Identification of hub lncRNAs (A) Venn Gram for identification of hub lncRNAs (B) Correlation matrix of hub lncRNAs and genes implicated in ferroptosis (C) Forest plot showing prognostic value of the 30 hub lncRNAs.

FIGURE 4.

FIGURE 4

Construction and validation of the ferroptosis-related lncRNA signature (A–B) Visualization of LASSO regression (C) Coefficients of the 14 lncRNAs fitted in the signature (D) Kaplan-Meier curve presenting survival of high-risk and low-risk groups in TCGA (E) Time-dependent ROC for the signature in TCGA (F) Discriminative plot of the signature using TCGA (G, J) Kaplan-Meier curve presenting survival of high-risk and low-risk groups in CGGA_693 or CGGA_325 respectively (H, K) Time-dependent ROC for the signature in CGGA_693 or CGGA_325 respectively (I, L) Discriminative plot of the signature using CGGA_693 or CGGA_325 separately.

Assessment of the Independence of the Prognostic Signature

We next sought to determine whether the risk score based on the lncRNA signature is an independent prognostic indicator of OS in glioma patients.
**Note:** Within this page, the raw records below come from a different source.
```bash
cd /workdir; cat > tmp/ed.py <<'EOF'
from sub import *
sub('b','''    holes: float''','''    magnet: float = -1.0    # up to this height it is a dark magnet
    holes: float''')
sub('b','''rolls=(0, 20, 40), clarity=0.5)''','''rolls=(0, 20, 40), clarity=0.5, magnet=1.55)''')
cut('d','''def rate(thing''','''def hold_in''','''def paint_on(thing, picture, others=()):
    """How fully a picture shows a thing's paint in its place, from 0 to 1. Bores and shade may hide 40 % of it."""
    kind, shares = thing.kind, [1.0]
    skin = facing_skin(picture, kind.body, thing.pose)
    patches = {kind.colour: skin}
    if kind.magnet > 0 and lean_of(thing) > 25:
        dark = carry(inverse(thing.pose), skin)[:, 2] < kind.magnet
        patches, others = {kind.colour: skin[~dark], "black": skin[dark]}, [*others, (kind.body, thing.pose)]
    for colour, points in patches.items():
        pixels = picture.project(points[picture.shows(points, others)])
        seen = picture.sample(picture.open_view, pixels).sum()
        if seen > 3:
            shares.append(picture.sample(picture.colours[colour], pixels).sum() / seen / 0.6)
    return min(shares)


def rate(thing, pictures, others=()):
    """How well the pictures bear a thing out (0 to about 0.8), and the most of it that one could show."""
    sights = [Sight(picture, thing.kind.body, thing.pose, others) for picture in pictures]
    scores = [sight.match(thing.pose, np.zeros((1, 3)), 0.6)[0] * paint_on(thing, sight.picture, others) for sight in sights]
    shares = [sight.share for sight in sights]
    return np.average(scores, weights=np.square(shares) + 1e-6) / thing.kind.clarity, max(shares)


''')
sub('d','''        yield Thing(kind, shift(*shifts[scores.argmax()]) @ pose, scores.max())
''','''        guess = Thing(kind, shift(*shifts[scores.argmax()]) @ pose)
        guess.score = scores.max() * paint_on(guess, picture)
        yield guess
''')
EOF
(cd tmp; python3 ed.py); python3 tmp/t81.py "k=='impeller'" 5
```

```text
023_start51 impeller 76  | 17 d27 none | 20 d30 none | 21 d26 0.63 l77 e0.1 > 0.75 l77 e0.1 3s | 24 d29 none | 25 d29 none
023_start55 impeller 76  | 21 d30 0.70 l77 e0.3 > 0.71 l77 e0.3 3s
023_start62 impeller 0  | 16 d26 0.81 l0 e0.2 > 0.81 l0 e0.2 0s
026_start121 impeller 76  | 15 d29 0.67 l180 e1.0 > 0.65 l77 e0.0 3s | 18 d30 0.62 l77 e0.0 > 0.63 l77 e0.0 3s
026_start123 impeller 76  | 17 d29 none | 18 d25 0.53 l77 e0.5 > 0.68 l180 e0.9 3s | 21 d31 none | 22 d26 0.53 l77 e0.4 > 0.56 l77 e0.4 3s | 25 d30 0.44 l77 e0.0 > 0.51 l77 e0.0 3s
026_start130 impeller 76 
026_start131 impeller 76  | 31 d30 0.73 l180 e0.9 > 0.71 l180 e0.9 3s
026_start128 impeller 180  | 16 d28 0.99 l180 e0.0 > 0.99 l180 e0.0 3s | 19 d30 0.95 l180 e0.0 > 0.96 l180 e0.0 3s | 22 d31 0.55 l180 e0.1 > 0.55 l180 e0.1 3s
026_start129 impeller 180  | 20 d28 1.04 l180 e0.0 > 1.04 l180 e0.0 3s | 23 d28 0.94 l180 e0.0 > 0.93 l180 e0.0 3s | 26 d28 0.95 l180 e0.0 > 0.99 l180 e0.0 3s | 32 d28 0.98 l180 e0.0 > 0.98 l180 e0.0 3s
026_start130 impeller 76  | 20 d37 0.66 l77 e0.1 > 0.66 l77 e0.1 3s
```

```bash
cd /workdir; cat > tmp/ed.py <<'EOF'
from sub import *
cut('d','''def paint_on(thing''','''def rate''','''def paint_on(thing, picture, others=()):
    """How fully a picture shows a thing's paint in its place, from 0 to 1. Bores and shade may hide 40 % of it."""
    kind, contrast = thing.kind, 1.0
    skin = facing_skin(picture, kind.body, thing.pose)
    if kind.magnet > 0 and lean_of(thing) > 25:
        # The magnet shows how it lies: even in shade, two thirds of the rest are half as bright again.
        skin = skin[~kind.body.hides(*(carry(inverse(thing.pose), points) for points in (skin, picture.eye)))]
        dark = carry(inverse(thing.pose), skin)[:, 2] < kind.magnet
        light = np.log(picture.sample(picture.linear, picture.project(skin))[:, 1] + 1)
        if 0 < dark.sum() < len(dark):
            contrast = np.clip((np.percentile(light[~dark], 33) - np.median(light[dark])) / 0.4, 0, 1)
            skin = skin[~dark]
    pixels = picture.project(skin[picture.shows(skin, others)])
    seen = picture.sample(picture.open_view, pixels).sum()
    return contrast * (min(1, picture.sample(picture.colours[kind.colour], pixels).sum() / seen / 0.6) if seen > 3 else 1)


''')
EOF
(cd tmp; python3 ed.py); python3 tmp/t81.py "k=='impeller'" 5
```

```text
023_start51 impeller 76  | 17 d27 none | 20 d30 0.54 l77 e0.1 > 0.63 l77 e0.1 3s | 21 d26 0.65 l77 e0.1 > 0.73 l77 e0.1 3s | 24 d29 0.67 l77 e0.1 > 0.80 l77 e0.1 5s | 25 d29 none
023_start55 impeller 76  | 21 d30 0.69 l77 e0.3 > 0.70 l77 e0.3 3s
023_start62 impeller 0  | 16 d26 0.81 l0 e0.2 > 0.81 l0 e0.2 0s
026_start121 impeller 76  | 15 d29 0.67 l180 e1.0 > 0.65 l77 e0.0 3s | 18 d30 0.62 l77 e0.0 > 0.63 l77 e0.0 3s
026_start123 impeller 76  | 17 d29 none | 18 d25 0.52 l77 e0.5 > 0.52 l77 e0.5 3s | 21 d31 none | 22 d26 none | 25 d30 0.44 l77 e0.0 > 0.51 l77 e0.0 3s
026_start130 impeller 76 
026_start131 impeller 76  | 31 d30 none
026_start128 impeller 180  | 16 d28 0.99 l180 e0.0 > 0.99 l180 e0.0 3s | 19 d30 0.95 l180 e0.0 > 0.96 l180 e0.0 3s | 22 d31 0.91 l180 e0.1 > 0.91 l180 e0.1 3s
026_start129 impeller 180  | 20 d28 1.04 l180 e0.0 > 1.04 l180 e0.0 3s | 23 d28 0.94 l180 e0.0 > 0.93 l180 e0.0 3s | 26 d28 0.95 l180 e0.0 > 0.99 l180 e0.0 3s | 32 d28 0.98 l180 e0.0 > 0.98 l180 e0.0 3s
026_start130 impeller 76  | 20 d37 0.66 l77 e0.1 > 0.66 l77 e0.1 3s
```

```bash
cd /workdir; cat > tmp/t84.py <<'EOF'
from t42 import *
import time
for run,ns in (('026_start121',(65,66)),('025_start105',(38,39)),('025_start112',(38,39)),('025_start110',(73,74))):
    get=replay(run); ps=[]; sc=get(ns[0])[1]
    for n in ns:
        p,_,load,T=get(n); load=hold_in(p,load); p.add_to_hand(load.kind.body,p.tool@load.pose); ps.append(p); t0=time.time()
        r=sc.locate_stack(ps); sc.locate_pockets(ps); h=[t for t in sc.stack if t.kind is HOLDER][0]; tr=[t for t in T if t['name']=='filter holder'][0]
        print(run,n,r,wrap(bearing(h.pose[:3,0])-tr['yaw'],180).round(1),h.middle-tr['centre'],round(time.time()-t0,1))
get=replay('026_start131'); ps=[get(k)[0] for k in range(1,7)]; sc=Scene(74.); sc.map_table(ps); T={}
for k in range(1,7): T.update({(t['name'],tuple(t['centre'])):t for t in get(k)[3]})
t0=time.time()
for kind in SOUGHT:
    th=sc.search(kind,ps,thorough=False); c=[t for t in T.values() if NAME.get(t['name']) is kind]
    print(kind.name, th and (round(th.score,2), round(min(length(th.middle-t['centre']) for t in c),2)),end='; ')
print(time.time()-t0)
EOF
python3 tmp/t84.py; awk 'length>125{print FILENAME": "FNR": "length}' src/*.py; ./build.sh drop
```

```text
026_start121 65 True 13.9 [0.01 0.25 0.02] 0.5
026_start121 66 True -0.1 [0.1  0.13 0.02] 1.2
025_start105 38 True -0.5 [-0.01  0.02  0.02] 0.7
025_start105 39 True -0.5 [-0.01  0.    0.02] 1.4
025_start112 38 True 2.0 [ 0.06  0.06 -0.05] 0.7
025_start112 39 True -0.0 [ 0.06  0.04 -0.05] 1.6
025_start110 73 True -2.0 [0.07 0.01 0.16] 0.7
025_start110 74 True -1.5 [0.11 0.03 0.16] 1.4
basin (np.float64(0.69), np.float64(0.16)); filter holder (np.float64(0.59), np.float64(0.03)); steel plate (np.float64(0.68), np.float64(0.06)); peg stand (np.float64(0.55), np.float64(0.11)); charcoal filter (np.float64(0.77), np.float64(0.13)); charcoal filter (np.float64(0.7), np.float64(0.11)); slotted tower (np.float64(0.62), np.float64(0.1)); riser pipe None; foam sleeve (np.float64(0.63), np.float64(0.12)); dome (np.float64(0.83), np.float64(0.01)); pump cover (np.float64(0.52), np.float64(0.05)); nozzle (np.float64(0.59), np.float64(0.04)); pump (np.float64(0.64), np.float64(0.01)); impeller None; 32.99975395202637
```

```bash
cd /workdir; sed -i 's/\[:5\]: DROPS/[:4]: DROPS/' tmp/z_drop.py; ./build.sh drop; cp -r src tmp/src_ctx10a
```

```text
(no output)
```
The risk score and several clinicopathological variables such as gender, age, grade, IDH mutation status, 1p19q-codeletion status, MGMT promoter methylation status, radiotherapy and chemotherapy were included in univariate and multivariate Cox regression analyses. Univariate Cox regression analysis showed that risk score, age, grade, radiotherapy, IDH mutation status, 1p19q-codeletion status and MGMT promoter methylation status were significantly correlated with the OS of glioma patients, whereas gender and chemotherapy did not show any correlation (Figure 5A, left panel). Four variables were further identified as independent prognostic factors of OS by multivariate analysis, including risk score (HR = 2.257, 95% CI = 1.437–3.544, p < 0.001), age (HR = 1.040, 95% CI = 1.022–1.059, p < 0.001), grade (HR = 2.130, 95% CI = 1.365–3.324, p < 0.001) and radiotherapy (HR = 0.507, 95% CI = 0.279–0.920, p = 0.026) (Figure 5A, right panel). Further, subgroup survival analysis showed the signature predicts overall survival in groups with chemotherapy (Figure 5B), without chemotherapy (Figure 5C), with radiotherapy (Figure 5D), and without radiotherapy (Figure 5E).

FIGURE 5.

FIGURE 5

Evaluation of the prognostic signature and establishment of a nomogram (A) Univariate and Multivariate Cox regression analysis of the ferroptosis-related lncRNA signature and other clinicopathological features in gliomas (B–E) Subgroup survival analysis using groups with chemotherapy (B), without chemotherapy (C), with radiotherapy (D), without radiotherapy (E) (F) The nomogram incorporating independent prognostic factors (G) ROC curves for the nomogram-based classification at multiple timepoints (H) Calibration plots for 1-, 3-, and 5-years survival predictions.

With the aforementioned independent prognostic factors, we established a nomogram for predicting individual OS. As presented in Figure 5F, the clinicians can predict survival outcome for individuals with known age, tumor grade, and risk score in an intuitive manner. The classification accuracy was 0.941, 0.964, and 0.897 for 1-, 3-, and 5-years survival prediction (Figure 5G). Further, the prediction accuracy was also evaluated with calibration plots, which showed that the nomogram-based prediction was highly consistent with the actual survival at 1-, 3-, and 5-years post-operation (Figure 5H).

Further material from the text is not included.